You should check the default on your system by observing the hw.ata.wc
sysctl variable. If IDE write caching is turned off, you can turn it
back on by setting the kernel variable back to 1. This must be done
from the boot loader at boot time. Attempting to do it after the
kernel boots will have no effect.

well, this is what i also heard from a friend of mine, that he has
seen too many dead ide raid setups, because of that ata command set,
that has no way to tell the state of the write cache content.

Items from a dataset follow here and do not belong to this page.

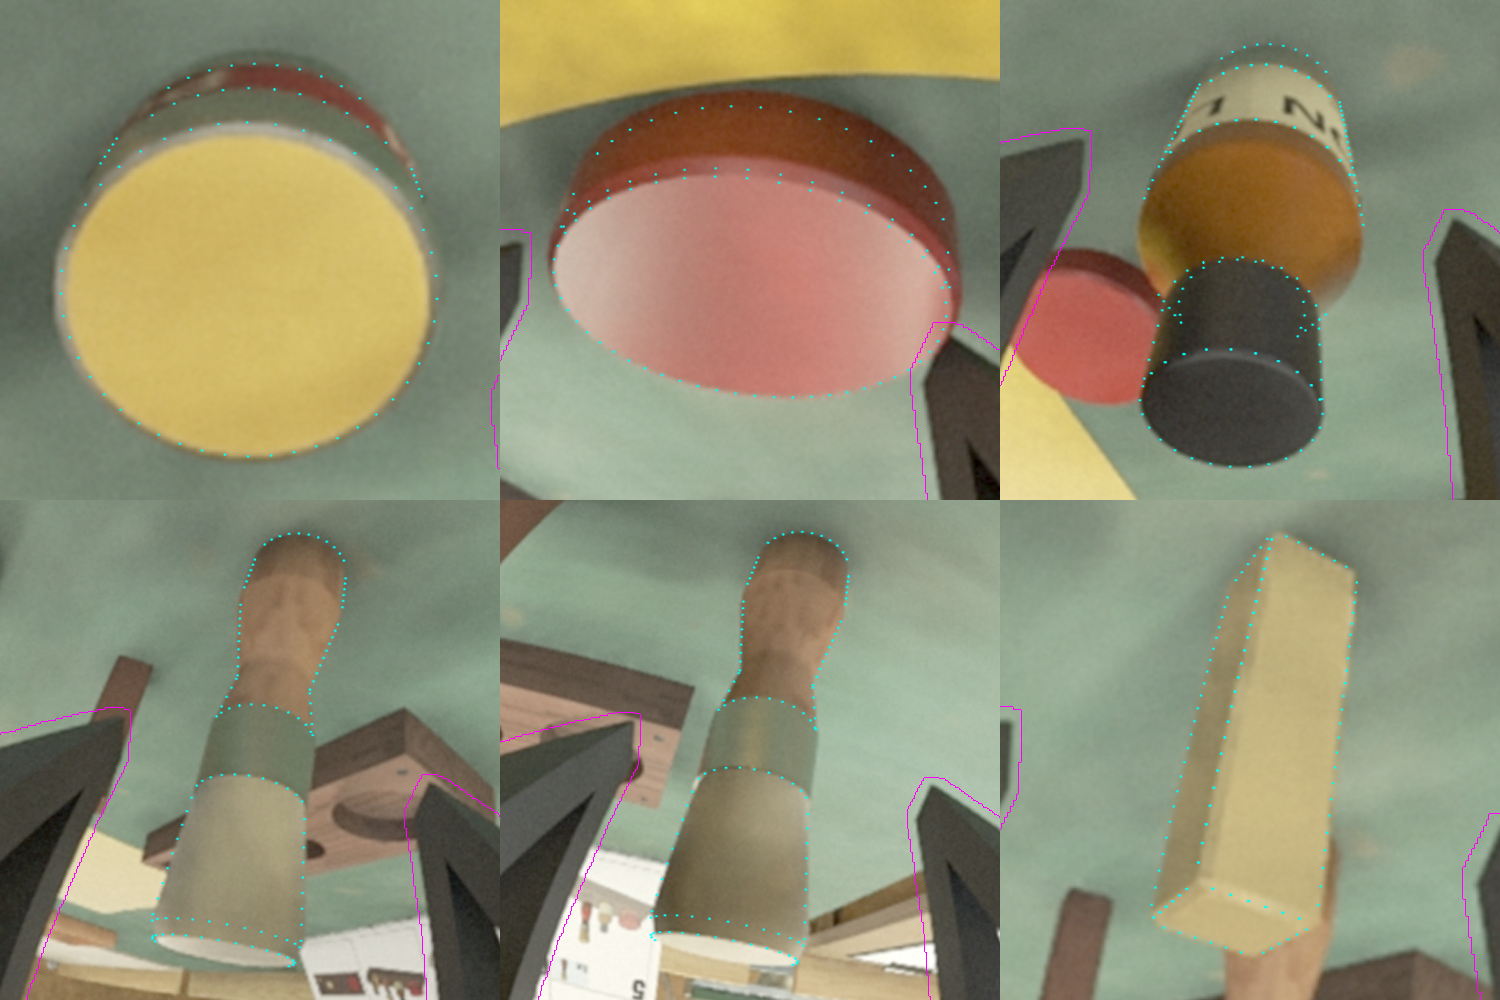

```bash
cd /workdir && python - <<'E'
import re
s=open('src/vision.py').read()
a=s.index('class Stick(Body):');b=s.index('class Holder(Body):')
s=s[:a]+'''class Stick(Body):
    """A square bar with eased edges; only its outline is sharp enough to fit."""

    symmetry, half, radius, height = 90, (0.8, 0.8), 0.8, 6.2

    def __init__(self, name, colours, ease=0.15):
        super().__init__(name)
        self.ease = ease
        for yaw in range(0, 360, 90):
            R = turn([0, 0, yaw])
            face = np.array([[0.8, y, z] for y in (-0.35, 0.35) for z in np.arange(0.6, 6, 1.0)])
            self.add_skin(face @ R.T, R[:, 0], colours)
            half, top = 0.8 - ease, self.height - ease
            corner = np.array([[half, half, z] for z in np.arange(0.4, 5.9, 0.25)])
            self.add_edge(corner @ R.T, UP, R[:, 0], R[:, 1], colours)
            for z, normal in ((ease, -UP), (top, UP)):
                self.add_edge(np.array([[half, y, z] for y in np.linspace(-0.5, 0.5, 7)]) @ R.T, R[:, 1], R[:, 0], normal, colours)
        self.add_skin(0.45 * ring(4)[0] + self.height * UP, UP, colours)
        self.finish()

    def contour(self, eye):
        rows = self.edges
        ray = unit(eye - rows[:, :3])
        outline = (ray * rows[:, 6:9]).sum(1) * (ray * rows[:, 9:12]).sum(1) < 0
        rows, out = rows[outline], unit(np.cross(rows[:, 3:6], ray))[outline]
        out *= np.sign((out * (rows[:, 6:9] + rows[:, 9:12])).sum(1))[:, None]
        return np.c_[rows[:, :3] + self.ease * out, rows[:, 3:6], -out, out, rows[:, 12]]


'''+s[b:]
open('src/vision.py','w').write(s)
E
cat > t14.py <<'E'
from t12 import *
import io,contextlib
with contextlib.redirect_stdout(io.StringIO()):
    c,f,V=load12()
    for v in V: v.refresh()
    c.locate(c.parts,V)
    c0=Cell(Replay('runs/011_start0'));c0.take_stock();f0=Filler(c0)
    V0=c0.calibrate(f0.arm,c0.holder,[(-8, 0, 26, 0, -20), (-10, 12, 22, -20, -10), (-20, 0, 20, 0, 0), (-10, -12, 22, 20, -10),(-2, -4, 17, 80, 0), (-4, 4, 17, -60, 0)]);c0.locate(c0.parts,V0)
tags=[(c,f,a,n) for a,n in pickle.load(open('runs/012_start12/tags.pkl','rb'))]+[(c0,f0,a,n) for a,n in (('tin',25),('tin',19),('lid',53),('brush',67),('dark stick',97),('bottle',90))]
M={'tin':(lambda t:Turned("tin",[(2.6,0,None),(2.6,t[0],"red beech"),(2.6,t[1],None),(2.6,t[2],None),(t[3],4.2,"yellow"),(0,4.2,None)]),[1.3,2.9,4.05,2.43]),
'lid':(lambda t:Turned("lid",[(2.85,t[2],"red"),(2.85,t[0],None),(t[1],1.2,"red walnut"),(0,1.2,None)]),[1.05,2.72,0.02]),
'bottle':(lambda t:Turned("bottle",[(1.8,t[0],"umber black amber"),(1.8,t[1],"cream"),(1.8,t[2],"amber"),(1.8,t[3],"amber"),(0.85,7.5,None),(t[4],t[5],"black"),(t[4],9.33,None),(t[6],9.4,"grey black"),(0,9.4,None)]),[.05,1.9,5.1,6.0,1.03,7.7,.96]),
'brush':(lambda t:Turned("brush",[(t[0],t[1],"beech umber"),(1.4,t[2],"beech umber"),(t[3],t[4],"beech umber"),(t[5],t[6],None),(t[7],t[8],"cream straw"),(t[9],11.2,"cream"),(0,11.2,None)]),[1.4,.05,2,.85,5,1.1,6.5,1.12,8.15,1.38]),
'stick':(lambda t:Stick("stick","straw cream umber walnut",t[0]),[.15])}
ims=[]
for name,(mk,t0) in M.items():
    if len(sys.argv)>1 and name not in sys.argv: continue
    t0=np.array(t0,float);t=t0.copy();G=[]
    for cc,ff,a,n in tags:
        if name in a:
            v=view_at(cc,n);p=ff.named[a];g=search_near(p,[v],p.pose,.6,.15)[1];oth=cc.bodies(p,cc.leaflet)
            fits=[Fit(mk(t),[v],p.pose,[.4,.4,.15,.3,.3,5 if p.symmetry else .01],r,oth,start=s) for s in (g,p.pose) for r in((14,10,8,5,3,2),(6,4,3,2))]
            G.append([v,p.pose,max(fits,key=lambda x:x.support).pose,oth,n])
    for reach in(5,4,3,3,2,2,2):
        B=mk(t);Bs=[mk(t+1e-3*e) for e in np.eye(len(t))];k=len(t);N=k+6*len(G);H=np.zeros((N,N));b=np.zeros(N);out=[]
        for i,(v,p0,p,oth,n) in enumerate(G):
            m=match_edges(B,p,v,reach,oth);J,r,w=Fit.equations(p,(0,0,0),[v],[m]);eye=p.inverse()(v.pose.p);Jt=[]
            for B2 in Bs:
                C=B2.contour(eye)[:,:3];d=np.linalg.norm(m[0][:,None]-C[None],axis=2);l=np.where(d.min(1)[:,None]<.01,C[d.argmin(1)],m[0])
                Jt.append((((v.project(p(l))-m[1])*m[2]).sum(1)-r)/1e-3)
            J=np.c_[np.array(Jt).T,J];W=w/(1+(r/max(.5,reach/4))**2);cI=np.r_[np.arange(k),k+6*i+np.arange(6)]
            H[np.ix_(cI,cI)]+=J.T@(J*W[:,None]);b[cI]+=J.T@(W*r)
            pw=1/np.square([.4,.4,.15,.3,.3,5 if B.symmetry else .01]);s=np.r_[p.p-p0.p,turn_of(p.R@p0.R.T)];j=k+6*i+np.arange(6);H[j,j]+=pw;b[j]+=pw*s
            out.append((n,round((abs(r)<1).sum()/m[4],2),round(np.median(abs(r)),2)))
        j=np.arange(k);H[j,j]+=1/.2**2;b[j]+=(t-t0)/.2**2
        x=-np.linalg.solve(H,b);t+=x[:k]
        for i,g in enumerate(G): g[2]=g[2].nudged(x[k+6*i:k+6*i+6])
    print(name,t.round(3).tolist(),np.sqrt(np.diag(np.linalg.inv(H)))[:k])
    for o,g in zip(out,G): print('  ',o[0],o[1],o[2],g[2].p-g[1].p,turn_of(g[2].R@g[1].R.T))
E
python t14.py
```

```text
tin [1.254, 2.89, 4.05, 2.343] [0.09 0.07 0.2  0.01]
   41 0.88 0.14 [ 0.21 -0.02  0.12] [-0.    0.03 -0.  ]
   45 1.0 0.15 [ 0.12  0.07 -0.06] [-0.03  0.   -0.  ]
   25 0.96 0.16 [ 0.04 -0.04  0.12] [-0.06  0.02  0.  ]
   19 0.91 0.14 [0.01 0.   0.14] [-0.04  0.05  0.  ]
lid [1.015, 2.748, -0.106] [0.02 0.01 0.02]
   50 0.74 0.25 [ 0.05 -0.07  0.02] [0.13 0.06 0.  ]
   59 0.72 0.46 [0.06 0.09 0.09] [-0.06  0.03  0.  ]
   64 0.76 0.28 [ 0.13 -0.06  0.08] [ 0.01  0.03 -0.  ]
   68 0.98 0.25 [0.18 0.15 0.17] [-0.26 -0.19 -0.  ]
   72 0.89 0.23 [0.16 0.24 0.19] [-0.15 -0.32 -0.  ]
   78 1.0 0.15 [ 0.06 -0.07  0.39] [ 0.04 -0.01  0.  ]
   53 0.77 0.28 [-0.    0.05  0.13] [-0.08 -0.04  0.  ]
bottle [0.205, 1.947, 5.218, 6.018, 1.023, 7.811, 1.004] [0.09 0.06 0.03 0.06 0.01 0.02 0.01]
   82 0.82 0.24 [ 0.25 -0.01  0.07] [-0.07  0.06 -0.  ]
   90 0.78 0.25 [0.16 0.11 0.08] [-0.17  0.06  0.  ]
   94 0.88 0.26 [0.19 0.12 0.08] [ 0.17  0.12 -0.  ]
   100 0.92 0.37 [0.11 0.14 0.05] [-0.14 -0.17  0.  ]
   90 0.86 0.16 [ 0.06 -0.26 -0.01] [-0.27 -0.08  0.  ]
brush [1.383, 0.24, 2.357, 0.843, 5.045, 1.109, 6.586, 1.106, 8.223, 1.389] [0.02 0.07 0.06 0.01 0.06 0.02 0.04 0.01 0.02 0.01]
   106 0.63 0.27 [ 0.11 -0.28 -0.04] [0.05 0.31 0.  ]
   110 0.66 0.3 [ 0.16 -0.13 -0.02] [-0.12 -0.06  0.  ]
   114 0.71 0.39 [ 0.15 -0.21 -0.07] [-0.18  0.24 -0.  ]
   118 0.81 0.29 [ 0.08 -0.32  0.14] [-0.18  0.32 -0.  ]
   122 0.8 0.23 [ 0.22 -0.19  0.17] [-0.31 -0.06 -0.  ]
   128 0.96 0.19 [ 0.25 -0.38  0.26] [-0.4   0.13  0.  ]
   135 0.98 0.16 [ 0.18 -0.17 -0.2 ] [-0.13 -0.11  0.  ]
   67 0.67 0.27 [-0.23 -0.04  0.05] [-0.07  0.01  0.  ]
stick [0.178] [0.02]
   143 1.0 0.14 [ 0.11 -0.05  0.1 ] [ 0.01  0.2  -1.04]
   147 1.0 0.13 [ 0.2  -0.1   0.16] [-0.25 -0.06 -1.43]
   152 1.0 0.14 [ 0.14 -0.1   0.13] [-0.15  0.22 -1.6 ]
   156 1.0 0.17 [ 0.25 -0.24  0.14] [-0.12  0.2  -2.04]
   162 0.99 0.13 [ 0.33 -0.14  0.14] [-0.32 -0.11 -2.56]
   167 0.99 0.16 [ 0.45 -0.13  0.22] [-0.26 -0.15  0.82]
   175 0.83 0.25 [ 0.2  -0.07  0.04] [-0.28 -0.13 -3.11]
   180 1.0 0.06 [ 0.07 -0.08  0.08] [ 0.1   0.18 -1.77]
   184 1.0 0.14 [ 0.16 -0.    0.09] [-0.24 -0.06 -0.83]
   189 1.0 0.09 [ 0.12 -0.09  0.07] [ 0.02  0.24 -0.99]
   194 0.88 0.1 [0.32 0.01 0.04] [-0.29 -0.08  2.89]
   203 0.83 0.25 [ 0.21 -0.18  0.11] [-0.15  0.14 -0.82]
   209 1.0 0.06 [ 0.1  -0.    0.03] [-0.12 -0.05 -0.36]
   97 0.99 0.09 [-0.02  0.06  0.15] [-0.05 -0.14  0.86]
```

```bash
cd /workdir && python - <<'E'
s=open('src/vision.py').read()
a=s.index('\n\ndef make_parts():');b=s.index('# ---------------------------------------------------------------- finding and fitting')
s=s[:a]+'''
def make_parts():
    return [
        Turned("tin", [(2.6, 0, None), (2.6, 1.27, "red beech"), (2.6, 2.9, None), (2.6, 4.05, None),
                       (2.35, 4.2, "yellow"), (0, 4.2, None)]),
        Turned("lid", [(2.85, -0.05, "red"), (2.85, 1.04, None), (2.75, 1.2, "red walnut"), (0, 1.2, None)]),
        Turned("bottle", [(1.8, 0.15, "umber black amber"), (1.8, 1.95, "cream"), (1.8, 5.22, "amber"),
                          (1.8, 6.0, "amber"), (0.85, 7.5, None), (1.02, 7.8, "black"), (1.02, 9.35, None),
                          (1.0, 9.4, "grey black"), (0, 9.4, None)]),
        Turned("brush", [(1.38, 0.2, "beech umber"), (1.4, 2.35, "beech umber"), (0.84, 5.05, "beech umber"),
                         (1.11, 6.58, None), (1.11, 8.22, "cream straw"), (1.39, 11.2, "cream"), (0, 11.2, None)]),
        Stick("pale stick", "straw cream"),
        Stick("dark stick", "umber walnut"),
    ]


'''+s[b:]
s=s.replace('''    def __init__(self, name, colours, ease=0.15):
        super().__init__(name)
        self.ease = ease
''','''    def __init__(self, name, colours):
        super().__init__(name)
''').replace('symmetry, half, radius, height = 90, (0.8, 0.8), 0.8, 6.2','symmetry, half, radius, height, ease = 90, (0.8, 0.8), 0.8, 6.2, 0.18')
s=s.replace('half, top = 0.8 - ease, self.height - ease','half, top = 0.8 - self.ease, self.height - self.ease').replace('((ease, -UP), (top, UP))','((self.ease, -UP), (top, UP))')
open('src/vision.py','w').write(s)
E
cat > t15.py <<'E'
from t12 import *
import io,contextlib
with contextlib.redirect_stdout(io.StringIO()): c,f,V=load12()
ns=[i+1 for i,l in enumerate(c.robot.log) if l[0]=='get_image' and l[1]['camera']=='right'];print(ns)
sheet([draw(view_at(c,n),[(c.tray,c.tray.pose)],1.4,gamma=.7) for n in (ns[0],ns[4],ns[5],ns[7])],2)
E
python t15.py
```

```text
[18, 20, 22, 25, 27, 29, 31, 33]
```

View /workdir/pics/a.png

1. now, the question is, is this the same with the SATA command set?
or is sata more like scsi in this respect?

2. i haven't read much about raid controllers yet, but i would think
that with a proper hardware raid5 controller, there's no need for
write cache being enabled on the actual disks, as the controller with
its cache could optimize the disk writes. Is this so? does a proper
hardware raid controller switch the cache off on its disks?

3. Is this the case with scsi also? if the disk could fully report
write cache state, the array couldn't mess up/die like they report it
with ide raid setups, right? is the disk write cache enabled on scsi
raid5 setups?

4. with that intel SRCS16 controller, would hw.ata.wc sysctl work?
could i turn the cache off on my sata disks like that? or do i need
that manufacturer DOS floppy with utilities to turn the defaults
on/off on my disks? (ideally the controller would take care of this)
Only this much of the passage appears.